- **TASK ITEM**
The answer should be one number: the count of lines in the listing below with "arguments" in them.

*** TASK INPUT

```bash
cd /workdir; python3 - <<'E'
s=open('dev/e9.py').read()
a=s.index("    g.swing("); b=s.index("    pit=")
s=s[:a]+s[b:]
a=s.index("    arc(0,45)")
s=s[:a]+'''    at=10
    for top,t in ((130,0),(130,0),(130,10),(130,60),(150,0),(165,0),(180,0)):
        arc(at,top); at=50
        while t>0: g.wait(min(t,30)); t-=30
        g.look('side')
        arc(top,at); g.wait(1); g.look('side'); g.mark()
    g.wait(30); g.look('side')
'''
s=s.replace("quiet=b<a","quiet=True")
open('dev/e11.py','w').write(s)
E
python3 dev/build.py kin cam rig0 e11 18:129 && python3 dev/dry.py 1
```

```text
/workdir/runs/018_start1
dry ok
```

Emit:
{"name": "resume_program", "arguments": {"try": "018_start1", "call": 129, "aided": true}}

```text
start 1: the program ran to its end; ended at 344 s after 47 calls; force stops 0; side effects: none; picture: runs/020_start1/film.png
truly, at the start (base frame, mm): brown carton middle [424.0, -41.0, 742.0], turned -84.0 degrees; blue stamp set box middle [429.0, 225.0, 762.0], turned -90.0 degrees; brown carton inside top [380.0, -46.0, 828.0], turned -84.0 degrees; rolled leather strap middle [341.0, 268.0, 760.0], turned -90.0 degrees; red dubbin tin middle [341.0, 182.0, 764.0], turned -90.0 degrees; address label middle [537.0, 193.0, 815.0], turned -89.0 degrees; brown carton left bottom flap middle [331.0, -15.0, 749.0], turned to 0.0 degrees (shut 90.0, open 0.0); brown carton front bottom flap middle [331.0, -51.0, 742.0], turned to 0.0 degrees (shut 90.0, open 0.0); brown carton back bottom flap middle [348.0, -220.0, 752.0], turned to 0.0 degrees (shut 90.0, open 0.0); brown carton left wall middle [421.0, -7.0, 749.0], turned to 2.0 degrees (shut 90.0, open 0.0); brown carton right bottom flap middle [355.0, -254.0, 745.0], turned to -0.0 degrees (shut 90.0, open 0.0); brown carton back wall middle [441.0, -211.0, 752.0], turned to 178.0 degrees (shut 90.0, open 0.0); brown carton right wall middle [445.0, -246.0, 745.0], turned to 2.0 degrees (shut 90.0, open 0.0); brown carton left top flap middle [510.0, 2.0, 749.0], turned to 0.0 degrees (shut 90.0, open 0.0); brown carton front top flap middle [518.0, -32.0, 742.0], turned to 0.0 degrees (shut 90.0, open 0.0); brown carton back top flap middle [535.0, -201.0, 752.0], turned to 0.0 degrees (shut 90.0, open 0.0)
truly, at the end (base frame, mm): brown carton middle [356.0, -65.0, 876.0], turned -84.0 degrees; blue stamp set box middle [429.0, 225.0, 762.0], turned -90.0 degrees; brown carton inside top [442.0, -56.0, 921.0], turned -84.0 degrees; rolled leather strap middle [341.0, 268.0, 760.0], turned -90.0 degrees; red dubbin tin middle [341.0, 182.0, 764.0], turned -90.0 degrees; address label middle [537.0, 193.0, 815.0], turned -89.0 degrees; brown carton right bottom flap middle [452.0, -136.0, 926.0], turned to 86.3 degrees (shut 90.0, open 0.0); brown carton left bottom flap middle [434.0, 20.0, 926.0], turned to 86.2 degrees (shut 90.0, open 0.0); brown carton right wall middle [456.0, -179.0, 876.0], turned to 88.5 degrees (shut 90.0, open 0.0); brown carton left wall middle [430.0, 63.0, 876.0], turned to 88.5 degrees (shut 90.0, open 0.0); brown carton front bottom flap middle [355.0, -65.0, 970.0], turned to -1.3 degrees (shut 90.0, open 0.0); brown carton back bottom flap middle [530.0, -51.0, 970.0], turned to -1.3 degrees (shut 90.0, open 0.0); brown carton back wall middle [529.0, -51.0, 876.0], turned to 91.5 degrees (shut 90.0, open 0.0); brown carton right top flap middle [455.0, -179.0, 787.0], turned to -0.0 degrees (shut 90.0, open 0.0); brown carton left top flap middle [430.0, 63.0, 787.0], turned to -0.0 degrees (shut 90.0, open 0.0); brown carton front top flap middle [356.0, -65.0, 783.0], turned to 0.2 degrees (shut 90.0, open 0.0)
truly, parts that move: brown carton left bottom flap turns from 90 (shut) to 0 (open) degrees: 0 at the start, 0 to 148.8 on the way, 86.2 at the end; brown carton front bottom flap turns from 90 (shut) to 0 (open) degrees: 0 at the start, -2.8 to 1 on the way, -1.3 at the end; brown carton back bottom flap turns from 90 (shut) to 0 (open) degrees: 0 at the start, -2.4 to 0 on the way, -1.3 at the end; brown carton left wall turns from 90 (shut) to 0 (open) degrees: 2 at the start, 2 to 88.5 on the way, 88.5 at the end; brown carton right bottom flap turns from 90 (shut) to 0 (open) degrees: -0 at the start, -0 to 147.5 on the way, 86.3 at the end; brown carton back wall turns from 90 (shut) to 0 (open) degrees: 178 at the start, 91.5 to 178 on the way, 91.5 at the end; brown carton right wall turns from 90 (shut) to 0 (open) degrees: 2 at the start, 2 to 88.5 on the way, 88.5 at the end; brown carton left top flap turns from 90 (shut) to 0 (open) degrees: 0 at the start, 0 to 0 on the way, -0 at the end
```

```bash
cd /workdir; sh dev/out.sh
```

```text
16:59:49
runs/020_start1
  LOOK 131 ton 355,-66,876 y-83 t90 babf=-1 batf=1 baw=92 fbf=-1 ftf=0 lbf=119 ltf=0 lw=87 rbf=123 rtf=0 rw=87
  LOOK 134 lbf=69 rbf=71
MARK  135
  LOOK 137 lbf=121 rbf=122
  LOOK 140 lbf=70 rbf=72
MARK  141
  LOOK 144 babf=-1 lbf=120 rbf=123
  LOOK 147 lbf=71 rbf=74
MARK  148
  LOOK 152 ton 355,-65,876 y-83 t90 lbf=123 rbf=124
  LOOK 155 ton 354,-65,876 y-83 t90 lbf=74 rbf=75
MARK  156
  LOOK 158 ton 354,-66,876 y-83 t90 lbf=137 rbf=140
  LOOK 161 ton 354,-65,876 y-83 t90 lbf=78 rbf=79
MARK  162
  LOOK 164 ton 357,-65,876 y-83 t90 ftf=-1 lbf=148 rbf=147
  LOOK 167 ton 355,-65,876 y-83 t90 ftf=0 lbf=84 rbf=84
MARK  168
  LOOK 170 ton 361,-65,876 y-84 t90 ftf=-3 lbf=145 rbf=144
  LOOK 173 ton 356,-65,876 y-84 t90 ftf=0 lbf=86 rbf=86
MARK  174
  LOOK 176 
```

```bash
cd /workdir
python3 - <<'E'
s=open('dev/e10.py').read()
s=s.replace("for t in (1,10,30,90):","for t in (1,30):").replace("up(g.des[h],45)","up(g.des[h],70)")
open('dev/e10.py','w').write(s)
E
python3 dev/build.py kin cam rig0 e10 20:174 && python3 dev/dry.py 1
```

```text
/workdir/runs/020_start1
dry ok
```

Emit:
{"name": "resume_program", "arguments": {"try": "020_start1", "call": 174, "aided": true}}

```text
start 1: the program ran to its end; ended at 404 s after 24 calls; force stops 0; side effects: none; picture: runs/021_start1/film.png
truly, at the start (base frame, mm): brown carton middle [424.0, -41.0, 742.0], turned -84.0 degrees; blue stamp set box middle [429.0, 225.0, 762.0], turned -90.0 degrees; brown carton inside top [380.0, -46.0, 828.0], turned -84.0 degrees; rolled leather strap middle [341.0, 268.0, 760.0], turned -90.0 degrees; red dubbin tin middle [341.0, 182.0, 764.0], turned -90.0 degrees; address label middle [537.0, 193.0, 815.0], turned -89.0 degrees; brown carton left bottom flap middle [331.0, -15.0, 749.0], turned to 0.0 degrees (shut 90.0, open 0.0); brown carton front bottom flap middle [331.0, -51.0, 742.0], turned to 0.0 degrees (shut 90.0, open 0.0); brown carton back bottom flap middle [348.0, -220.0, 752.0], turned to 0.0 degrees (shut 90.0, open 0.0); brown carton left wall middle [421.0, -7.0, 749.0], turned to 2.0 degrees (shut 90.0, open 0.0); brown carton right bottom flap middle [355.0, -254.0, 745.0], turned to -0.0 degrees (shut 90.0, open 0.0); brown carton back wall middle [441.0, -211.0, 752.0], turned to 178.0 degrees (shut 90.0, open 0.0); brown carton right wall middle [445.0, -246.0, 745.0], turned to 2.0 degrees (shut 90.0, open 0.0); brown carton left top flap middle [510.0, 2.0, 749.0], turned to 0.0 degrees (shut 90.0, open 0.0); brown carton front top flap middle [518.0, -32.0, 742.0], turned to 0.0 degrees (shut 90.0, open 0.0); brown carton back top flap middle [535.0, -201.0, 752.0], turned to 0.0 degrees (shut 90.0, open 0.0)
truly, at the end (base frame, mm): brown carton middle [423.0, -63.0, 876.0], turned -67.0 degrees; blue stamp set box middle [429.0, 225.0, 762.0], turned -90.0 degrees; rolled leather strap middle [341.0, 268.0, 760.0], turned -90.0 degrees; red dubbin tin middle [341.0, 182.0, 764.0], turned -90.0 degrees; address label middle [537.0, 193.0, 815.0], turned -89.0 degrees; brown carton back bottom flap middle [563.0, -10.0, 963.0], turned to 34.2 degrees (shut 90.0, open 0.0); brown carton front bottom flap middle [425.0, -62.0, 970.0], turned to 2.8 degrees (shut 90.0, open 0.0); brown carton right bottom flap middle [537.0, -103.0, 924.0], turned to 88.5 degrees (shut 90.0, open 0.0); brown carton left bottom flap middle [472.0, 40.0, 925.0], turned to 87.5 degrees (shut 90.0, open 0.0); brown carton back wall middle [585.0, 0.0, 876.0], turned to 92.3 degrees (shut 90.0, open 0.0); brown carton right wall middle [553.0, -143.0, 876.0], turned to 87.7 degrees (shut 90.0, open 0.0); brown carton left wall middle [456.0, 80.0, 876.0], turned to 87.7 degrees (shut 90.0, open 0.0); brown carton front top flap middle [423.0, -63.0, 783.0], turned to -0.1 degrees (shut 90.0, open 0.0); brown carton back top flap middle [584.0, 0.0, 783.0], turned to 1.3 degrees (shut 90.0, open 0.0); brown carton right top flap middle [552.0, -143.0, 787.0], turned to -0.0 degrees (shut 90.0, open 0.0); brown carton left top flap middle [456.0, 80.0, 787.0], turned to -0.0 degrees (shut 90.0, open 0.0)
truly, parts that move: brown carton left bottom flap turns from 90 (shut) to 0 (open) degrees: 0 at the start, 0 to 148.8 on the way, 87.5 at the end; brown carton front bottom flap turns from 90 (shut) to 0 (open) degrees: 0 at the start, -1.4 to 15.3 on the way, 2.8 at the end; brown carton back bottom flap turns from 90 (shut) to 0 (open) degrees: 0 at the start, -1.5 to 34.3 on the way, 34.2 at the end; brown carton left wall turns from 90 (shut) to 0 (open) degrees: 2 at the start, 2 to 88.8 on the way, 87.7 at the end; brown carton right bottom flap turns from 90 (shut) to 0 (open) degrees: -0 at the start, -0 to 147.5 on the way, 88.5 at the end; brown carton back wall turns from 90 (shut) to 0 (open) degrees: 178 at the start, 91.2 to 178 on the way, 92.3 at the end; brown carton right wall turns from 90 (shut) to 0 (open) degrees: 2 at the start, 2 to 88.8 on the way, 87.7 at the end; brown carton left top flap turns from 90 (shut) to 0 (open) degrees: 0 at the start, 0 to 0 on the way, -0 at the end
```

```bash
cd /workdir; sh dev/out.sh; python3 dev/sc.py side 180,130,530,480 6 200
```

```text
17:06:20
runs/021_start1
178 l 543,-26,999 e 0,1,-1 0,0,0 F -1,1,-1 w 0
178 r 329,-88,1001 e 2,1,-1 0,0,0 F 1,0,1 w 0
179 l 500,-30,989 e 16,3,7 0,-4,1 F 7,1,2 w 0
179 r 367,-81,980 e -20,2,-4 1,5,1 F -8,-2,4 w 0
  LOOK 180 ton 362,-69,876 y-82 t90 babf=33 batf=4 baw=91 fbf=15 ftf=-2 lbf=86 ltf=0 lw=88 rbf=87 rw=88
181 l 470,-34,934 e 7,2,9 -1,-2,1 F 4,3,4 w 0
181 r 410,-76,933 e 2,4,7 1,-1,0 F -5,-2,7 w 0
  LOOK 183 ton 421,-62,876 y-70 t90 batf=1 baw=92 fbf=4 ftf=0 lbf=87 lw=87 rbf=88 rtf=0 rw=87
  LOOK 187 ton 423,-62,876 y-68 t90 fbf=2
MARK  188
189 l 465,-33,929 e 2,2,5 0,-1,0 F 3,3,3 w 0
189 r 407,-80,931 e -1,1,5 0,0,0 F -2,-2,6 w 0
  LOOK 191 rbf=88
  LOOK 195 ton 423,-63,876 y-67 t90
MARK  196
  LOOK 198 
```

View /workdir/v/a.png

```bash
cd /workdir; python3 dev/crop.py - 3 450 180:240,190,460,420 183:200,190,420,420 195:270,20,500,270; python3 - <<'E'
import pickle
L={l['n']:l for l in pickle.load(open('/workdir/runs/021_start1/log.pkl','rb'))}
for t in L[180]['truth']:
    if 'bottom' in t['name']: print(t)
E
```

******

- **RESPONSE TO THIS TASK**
2